ObjectivesThe aims of this study were to investigate the ability of the strain Arthrobacter sp. SF27 (=VKM Ac-2063) to degrade PAEs (specifically, dibutyl phthalate (DBF)); to annotate the complete genome of the strain SF27 (GenBank accession number GCA_012952295); to identify genes (gene clusters) potentially involved in the degradation of DBF and its major degradation product, phthalic acid (PA).

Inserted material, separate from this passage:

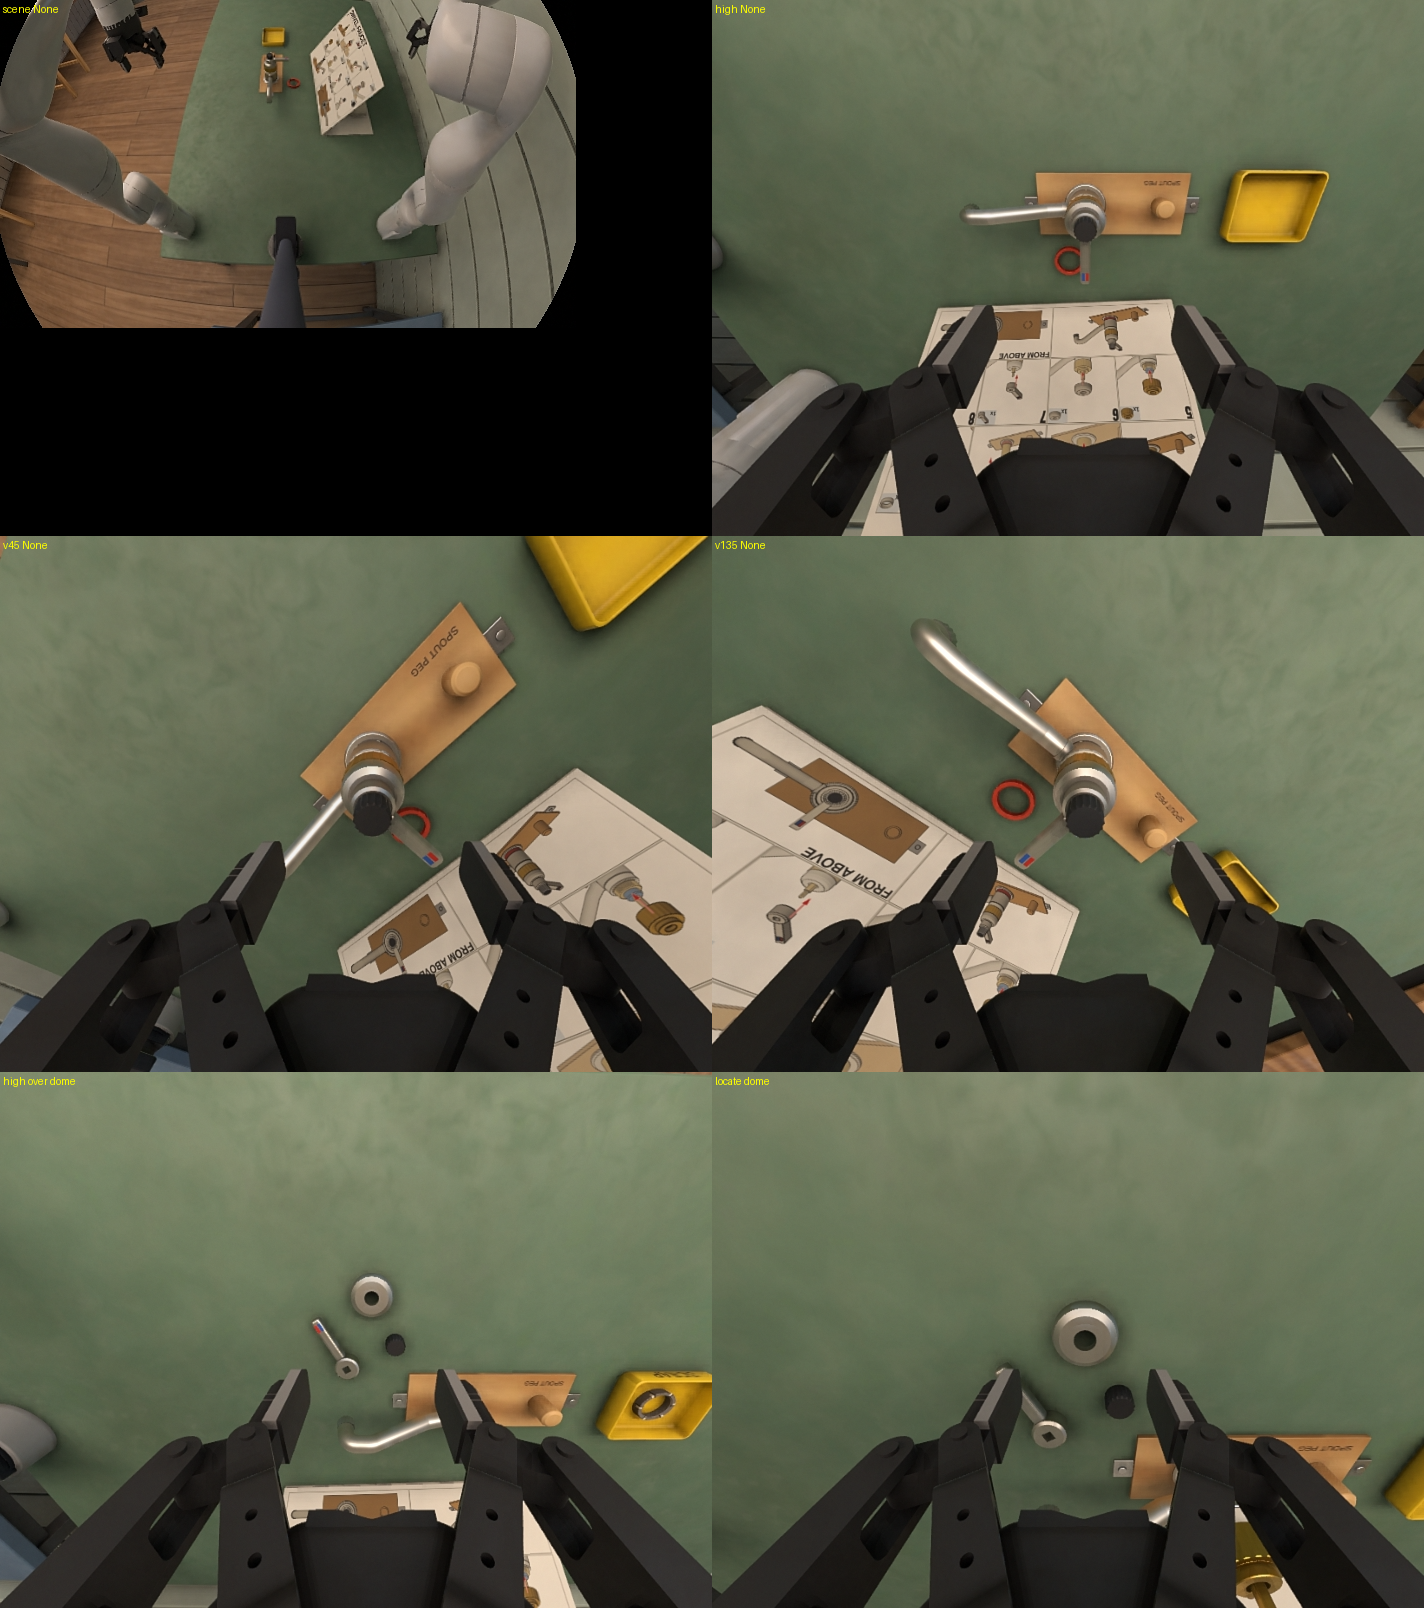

MethodsThe ability of the strain SF27 to use DBP as the only source of carbon and energy was determined by cultivating it on a mineral medium containing 0.5–4 g/L DBP. The evaluation of the bacterial decomposition of DBP was carried out by GC-MS. The genome was annotated using the JGI Microbial Genome Annotation Pipeline (MGAP) (https://jgi.doe.gov/). Functional annotation was performed using various databases: KEGG, COG, NCBI, and GO. The Mauve program was used to compare the strain SF27 genome and the genomes of the closest DBP-degrading strains.
ResultsThe strain Arthrobacter sp. SF27 is capable of growing on DBP as the sole source of carbon and energy at high concentrations (up to 4 g/L). The strain was able to degrade 60% of DBP (initial concentration of 1 g/L) and 20% of DBP (initial concentration of 3 g/L) within 72 hours. The genome analysis of the strain SF27 (GenBank accession number GCA_012952295) identified genes encoding hydrolases potentially involved in the initial stages of DBP degradation, leading to the formation of PA. Additionally, a cluster of pht genes encoding enzymes that are responsible for the transformation of PA into protocatechuic acid (PCA) has been identified and described in the genome. Based on genome analysis and cultural experiments, a complete pathway for the degradation of PA by the strain Arthrobacter sp. SF27 into basal metabolic compounds of the cell has been proposed.
ConclusionBased on the conducted research, it can be stated that the strain Arthrobacter sp. SF27 is an efficient degrader of DBP, promising for the development of biotechnologies aimed at the restoration of ecosystems contaminated with DBP.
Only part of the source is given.